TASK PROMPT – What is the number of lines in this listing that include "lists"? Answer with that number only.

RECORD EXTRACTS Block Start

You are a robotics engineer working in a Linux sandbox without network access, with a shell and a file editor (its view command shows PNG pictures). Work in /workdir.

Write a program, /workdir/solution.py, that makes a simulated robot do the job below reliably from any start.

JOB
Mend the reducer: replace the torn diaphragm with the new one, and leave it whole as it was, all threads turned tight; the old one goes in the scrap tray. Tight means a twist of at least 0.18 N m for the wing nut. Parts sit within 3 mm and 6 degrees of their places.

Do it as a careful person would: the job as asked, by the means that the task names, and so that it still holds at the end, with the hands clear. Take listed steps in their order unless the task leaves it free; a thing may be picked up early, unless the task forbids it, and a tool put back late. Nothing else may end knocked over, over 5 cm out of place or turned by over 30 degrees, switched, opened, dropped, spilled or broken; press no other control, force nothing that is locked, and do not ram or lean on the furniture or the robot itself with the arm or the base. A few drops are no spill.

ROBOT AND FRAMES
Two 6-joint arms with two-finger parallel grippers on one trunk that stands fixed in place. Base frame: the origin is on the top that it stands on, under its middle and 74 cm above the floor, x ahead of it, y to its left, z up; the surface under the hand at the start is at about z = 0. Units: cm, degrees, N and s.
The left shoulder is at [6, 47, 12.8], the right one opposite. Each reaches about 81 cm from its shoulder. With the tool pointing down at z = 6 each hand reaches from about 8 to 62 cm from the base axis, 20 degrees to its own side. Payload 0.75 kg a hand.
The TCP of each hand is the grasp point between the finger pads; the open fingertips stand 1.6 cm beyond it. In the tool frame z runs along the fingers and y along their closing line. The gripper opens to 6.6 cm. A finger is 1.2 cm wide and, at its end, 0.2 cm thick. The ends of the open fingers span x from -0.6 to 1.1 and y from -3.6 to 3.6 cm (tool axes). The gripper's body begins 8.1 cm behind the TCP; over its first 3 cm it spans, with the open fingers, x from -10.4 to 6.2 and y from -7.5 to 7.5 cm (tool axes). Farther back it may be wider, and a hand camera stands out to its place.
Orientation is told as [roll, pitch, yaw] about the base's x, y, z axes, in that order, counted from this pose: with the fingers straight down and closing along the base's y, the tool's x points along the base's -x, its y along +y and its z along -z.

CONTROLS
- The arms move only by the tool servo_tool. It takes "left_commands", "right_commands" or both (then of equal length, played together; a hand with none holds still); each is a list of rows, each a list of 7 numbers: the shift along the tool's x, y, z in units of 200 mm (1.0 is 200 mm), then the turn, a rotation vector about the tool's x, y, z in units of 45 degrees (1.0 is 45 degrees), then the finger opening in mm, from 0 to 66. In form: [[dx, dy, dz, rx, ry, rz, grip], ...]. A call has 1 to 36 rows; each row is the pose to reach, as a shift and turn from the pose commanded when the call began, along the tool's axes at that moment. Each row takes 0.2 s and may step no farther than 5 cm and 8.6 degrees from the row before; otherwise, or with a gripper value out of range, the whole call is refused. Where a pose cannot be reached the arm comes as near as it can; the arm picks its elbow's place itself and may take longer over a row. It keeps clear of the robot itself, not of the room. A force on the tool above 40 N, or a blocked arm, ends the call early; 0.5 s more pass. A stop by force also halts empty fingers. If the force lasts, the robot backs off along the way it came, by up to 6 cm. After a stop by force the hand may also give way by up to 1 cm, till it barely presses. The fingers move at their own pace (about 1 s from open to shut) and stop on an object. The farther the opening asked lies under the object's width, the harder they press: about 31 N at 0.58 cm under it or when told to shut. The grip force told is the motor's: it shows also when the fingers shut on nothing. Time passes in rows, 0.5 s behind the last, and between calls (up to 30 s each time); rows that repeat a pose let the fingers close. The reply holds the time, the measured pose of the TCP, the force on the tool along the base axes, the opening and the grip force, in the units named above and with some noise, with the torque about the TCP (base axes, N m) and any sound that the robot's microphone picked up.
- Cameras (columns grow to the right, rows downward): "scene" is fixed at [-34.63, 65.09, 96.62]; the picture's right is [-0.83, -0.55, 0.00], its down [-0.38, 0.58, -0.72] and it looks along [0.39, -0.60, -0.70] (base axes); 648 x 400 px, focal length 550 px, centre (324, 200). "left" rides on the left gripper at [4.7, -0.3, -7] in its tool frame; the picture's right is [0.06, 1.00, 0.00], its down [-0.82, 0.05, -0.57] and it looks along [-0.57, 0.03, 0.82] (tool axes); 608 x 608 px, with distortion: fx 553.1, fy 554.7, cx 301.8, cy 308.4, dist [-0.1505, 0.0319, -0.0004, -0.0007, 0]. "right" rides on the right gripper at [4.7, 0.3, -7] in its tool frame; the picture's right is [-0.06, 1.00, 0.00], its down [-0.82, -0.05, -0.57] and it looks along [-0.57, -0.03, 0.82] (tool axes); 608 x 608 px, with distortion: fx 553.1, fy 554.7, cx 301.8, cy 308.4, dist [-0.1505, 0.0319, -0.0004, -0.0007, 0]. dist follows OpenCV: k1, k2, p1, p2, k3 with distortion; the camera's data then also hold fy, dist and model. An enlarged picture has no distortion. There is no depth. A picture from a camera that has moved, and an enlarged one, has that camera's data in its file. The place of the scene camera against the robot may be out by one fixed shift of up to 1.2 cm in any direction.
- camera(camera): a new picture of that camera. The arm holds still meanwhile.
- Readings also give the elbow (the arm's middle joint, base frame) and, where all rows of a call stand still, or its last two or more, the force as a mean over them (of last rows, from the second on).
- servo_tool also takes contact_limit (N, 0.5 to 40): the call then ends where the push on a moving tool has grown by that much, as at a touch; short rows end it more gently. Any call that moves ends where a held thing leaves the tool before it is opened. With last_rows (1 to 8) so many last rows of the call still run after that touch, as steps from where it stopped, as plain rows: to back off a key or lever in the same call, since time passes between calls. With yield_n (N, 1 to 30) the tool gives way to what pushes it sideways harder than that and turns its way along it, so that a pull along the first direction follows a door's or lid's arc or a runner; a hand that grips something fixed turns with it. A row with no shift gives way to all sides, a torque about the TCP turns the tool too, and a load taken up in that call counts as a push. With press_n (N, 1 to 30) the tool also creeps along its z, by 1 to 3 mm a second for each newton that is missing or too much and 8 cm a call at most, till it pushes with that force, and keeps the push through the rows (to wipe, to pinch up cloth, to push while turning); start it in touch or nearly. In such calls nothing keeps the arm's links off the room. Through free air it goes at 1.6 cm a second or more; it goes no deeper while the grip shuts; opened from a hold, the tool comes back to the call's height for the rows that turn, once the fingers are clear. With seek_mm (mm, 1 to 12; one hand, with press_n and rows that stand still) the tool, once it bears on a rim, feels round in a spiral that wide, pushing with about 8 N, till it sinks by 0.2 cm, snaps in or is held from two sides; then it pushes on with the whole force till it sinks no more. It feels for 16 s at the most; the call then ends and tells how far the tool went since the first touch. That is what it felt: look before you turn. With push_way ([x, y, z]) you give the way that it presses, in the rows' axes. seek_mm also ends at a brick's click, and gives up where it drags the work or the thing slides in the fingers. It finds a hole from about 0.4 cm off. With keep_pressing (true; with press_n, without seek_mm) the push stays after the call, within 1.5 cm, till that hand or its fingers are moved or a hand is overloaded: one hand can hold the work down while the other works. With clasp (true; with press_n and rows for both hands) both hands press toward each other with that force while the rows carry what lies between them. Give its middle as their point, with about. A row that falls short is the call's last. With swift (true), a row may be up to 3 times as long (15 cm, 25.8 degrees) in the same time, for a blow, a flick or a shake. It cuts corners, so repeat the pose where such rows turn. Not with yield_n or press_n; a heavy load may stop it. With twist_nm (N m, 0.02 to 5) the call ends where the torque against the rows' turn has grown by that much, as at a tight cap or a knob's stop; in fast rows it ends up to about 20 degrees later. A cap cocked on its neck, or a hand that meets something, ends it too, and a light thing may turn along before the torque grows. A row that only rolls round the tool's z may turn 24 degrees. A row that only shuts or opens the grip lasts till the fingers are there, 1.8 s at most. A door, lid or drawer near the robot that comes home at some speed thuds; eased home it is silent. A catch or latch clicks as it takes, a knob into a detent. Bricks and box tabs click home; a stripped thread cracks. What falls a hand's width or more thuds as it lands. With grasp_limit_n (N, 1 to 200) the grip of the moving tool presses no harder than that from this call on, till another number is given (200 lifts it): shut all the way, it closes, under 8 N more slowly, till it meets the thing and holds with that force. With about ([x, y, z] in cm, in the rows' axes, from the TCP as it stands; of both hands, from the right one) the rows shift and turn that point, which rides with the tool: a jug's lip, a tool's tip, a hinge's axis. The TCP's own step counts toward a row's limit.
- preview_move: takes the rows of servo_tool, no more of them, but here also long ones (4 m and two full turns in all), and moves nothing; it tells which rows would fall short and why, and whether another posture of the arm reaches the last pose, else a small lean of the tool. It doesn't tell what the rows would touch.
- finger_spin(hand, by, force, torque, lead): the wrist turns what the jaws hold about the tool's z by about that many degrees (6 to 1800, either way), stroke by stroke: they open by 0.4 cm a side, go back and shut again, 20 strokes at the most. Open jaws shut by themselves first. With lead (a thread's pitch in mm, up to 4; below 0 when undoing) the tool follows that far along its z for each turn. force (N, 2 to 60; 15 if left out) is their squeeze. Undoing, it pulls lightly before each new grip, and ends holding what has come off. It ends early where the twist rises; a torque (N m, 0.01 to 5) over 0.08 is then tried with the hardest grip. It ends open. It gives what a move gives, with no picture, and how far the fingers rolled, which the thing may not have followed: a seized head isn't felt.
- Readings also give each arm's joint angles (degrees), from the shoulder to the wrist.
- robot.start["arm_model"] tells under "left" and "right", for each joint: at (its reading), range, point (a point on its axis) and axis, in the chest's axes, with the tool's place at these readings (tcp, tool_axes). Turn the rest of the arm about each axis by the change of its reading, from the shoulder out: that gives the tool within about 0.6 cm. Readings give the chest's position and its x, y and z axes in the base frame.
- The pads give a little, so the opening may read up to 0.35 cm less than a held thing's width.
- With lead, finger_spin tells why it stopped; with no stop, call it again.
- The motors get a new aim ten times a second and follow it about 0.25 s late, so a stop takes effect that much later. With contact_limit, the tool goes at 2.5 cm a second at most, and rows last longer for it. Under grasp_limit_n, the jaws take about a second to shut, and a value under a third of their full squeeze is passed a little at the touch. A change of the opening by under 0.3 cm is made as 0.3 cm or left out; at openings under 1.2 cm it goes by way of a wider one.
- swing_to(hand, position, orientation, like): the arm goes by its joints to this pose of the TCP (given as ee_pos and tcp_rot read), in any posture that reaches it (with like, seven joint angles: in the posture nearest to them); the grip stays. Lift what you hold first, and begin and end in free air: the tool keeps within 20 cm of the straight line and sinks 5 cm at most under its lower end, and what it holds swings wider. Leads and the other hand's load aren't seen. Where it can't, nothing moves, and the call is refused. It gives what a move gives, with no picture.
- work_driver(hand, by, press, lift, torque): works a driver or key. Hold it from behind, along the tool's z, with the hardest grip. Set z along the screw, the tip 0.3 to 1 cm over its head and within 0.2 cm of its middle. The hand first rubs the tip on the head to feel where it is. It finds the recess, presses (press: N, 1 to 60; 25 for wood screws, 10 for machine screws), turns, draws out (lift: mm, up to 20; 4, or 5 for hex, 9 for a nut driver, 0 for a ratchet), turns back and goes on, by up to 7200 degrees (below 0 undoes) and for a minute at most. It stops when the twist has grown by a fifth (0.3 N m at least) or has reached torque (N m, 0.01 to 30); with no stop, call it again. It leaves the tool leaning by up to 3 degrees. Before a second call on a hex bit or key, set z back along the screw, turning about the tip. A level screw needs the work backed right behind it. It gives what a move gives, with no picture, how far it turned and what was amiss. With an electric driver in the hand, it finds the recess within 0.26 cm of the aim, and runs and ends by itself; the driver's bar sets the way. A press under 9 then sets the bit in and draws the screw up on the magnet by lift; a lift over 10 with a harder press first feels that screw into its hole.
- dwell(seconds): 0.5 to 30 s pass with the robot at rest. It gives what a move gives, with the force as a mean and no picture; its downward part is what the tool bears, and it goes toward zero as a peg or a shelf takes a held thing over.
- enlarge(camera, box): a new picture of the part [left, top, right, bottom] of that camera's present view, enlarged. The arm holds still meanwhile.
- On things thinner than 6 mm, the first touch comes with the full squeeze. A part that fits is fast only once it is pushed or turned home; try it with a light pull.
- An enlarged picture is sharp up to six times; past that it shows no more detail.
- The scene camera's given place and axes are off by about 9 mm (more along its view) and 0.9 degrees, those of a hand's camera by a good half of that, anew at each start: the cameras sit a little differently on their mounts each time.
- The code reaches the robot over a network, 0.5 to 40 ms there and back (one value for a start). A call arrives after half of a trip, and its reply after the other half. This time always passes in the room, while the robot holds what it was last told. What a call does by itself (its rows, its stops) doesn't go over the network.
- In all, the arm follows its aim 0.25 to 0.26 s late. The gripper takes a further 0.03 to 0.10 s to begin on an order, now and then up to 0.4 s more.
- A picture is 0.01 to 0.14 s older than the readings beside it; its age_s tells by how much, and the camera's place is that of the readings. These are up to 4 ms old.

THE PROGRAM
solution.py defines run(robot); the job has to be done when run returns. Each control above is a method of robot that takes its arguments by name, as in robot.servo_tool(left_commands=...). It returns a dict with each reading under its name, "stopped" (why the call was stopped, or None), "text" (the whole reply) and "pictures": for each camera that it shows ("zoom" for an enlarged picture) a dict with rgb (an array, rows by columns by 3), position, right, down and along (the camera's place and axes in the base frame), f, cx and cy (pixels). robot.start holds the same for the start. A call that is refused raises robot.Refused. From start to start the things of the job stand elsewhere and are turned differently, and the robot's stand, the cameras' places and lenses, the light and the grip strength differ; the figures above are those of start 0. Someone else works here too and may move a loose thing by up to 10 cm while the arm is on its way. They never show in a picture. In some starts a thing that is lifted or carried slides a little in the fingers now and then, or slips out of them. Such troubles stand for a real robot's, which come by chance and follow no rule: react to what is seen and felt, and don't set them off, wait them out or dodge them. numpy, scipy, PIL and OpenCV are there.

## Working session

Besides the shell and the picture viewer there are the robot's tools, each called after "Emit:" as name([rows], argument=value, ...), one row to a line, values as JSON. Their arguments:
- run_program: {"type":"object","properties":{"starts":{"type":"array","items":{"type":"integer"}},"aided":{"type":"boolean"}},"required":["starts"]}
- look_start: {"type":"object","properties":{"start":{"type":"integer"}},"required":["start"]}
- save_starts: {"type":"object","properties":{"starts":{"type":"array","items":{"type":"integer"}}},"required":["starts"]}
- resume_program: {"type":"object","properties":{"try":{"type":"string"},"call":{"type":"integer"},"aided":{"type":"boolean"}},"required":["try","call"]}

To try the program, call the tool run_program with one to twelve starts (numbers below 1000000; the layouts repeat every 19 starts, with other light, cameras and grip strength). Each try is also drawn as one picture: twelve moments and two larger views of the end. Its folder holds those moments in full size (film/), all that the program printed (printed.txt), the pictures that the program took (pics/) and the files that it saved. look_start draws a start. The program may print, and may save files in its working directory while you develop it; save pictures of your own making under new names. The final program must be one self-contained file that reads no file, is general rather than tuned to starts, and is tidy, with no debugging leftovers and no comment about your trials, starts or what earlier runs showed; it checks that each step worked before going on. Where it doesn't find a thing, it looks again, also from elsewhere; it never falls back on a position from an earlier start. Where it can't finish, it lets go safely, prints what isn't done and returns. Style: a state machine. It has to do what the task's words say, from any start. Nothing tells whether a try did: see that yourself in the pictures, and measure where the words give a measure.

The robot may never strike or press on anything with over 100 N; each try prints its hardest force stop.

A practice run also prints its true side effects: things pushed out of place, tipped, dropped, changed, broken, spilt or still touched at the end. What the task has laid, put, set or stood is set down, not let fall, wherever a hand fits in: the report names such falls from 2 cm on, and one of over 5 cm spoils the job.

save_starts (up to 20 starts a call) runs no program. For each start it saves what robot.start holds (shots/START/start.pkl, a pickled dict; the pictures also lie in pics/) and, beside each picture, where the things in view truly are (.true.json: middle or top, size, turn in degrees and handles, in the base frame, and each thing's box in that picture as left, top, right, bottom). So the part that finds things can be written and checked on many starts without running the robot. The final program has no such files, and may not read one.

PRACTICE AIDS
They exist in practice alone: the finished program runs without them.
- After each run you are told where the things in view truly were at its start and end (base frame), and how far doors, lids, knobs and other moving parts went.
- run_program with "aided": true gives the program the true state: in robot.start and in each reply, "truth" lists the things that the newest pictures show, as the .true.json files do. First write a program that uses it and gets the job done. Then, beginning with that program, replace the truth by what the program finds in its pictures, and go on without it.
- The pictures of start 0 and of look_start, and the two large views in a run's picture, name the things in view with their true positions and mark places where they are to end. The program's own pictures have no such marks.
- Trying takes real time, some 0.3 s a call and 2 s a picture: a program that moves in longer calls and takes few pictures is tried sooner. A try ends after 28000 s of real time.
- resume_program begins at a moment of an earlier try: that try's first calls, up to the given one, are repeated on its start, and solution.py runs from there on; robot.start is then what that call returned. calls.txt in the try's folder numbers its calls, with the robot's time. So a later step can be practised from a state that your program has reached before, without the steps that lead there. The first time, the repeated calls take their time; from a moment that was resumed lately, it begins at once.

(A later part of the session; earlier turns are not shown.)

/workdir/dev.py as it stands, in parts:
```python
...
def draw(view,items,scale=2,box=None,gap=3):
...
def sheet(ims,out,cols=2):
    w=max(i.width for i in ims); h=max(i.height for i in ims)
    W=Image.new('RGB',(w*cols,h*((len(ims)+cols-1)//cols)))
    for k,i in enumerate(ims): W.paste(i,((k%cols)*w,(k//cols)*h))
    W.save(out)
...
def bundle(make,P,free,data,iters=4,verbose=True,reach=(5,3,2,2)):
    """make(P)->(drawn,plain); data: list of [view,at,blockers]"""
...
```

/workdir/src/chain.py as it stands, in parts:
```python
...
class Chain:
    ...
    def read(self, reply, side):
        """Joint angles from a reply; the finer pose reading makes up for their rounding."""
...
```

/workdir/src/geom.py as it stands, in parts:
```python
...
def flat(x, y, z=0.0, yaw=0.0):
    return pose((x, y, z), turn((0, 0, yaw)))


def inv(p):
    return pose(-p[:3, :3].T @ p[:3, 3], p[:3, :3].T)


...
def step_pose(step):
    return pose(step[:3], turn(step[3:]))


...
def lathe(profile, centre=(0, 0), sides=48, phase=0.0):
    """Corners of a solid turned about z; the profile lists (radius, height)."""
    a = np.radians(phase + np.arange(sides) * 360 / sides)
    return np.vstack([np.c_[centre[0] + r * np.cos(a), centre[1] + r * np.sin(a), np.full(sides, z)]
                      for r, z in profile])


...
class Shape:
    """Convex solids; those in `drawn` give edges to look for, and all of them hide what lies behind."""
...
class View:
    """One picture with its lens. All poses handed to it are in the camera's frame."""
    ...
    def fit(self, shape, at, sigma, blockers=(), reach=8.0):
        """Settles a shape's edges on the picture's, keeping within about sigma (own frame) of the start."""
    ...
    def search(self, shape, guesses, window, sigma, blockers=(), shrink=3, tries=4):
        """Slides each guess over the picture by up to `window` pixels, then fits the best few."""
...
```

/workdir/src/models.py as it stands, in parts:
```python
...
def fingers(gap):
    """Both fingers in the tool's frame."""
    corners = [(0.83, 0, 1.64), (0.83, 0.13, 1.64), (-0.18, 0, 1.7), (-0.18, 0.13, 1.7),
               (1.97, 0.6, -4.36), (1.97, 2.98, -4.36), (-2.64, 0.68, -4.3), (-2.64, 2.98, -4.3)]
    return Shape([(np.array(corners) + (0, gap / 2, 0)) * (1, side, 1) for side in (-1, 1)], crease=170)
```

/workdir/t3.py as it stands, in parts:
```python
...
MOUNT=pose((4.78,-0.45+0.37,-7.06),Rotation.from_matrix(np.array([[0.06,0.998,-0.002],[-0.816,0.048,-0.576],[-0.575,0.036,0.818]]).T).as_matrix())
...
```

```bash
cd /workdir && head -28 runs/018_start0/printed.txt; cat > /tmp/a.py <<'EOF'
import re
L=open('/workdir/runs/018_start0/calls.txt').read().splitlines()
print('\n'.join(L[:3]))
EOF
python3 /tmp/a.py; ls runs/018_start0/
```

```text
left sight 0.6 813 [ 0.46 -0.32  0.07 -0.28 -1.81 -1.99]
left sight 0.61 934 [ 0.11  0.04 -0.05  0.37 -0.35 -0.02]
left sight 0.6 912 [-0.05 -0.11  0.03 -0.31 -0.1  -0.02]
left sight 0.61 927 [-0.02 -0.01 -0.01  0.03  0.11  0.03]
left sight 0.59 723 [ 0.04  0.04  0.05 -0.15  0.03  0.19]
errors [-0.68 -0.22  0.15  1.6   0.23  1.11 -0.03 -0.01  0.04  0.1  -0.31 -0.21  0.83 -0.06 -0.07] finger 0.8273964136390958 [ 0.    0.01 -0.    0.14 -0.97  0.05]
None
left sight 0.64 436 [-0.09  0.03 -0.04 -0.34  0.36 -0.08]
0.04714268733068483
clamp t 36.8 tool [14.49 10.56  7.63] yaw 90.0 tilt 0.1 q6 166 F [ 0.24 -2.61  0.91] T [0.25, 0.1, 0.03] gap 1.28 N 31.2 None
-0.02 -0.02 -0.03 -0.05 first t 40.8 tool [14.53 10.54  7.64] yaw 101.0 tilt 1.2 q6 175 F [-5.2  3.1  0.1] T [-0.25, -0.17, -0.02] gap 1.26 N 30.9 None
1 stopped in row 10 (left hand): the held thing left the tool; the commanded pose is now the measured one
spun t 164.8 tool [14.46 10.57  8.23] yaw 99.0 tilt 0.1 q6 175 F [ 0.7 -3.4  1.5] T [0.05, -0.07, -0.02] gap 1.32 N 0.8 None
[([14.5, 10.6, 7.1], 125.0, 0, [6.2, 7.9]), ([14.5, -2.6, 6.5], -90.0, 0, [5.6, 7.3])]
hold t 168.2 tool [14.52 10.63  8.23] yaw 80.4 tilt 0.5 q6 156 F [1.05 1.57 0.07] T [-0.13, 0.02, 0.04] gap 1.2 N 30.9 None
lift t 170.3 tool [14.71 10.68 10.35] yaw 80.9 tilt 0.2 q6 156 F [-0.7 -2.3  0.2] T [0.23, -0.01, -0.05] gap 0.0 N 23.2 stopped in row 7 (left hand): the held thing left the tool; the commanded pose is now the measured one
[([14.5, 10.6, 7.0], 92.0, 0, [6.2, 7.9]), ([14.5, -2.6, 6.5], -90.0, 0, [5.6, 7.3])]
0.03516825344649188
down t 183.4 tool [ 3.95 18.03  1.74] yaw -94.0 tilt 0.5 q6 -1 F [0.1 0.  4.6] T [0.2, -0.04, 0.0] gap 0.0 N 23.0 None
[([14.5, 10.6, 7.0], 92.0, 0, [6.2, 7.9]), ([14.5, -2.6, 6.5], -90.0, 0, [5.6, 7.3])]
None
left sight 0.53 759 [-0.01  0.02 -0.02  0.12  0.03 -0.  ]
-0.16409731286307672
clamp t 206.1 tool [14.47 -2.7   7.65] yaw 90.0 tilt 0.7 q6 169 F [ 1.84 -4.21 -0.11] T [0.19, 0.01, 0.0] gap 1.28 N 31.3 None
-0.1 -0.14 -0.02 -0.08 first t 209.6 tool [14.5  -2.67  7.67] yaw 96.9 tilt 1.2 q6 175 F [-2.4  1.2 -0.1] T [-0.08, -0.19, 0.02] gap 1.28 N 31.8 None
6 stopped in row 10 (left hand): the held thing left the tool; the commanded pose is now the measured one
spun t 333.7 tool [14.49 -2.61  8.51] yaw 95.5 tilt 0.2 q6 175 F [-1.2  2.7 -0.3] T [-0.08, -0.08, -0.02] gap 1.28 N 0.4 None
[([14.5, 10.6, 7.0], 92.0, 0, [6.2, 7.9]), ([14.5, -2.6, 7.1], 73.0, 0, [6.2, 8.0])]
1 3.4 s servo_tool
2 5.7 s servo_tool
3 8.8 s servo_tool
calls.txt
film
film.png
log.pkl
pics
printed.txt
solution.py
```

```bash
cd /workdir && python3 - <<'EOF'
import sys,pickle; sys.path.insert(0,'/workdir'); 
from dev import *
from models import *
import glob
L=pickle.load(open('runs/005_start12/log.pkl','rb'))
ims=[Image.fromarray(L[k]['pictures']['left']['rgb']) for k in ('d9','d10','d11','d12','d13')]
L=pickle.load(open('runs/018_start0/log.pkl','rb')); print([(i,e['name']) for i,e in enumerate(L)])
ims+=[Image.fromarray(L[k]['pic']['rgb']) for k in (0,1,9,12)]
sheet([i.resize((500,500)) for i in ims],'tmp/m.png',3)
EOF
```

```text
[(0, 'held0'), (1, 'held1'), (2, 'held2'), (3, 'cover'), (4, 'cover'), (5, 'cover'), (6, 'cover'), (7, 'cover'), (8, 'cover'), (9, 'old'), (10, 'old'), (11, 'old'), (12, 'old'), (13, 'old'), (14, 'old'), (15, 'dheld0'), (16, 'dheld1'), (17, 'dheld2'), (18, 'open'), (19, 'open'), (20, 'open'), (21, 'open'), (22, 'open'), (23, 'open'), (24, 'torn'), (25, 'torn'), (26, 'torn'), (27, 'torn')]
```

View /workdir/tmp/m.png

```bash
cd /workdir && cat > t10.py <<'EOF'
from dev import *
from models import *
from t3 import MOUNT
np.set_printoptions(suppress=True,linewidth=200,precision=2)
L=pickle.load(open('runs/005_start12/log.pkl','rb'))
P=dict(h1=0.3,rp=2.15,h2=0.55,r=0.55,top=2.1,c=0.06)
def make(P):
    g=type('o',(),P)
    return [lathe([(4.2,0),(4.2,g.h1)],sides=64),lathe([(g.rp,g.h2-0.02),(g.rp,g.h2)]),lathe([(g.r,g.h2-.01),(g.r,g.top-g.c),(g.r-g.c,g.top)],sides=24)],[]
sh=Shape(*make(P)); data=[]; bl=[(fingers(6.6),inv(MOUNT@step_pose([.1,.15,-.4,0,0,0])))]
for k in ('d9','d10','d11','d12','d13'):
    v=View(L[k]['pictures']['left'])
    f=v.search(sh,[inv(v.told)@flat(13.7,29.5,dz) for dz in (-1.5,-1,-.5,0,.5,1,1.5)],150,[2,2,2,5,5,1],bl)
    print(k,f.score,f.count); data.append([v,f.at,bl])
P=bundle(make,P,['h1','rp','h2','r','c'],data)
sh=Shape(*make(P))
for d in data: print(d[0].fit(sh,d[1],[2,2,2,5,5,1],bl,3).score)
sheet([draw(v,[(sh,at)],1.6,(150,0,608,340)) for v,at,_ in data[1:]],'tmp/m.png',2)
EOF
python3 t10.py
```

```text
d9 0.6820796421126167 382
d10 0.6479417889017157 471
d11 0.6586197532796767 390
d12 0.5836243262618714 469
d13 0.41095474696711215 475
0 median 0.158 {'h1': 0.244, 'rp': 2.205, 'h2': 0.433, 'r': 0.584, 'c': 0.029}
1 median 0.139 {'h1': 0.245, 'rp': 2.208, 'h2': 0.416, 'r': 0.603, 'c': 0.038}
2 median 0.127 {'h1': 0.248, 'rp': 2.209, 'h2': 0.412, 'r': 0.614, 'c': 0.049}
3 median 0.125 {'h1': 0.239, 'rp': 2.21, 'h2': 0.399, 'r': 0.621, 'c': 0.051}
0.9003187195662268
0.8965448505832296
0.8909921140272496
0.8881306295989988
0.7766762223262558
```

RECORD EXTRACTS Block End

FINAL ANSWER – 2